This study explores localized ability hierarchies in an undergraduate programming class for electrical engineers in order to deconstruct them as cultural constructions rather than “abilities” of individual students. It highlights local classroom interactional, systemic structural, and broader cultural forces which provide support for identifying ability in a local setting.

Theoretical Framework

Our paper draws on and adds to a small but significant body of work that connects local classroom-level interactions to broader patterns of student outcomes (Carlone, Haun-Frank, & Webb, 2011; Tonso, 2006; Esmonde, 2009). We are primarily guided by McDermott (2006) in our attempt to deconstruct engineering ability (and the lack thereof) as a cultural construction.

Methodology

We are studying the implementation of a novel microprocessor-based programming class for electrical engineers at a Major East Coast University. Qualitative data collection from a semester-long 30-person class included one-on-one student interviews, lecture and lab section fieldnoted observations, video of student labwork, and written work. In this paper, we foreground a prototypical student from one lab section who is effectively acquired by a deficit category of students “not cut out for engineering.” In our analysis we “turn away” (Varenne & McDermott, 1999, p. 217) from the individual struggling student to focus on the ways in which everything from classroom interactions and institutional policies to broader social patterns and cultural values, construct this student’s failure.

Results

At a very basic level, students’ programming background (partially) constructed their engineering ability or lack thereof. Students and instructors used programming background labels to interpret individual students’ achievement in the class. Instead of taking it for granted, we interrogate this label as a cultural construction to unlock new understandings of its power in shaping students’ experiences of the class. Contributions to this cultural construction include an economic system which values programming as an important skill for engineers, a time period wherein programming has achieved partial normativity in the educational preparation of American undergraduate students, a differentiation of programming ability amongst lines of privilege associated with socioeconomic status, race, and gender, and a set of particular students in a class on whom these differentiations have become locally inscribed.

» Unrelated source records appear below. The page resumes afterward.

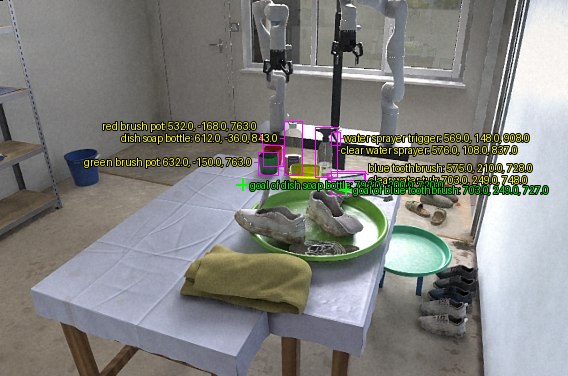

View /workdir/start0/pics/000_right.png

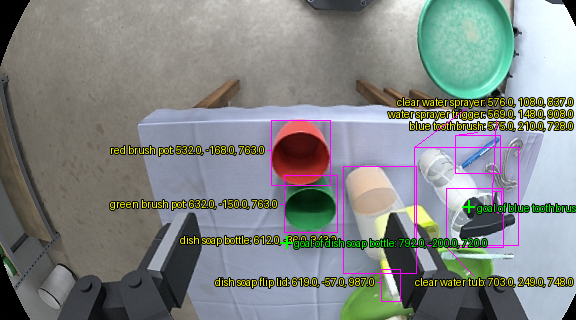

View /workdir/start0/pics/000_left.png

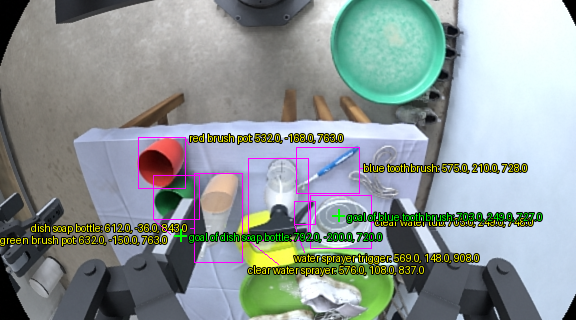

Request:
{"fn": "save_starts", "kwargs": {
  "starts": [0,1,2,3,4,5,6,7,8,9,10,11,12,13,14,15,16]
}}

Engineering ability was also constructed via local interactions constrained by larger systemic and cultural processes. In lecture, advanced questions were affirmed and encouraged, leaving little time for more basic questions and content learning. Class participants understood who had ability and who did not based on these “performances” of ability. In lab, weeks with time-constrained individual lab-work made public which students were finishing a lab first or last. We suggest that these interactions are constrained within the broader cultural forces of product-focused (and not learning-focused) engineering education, and meritocratic university sorting procedures.

Significance

Our findings implicate many of the interactional mechanisms and cultural underpinnings involved with day-to-day instantiations of ability and inequity in undergraduate engineering classes. By locating the problems outside of individuals, this research intends to be a first step towards finding new operational solutions to problems of equity and access long seen as intractable and inevitable.

References Carlone, H. B., Haun-Frank, J., & Webb, A. (2011). Assessing equity beyond knowledge- and skills-based outcomes: A comparative ethnography of two fourth-grade reform-based science classrooms. Journal of Research in Science Teaching, 48(5), 459–485. doi:10.1002/tea.20413

Esmonde, I. (2009). Mathematics Learning in Groups: Analyzing Equity in Two Cooperative Activity Structures. Journal of the Learning Sciences, 18(2), 247–284.

McDermott, R., & Varenne, H. (2006). Reconstructing culture in educational research. In Spindler, G., & Hammond, L. (Eds.) Innovations in educational ethnography: Theory, methods, and results, pp. 1-33.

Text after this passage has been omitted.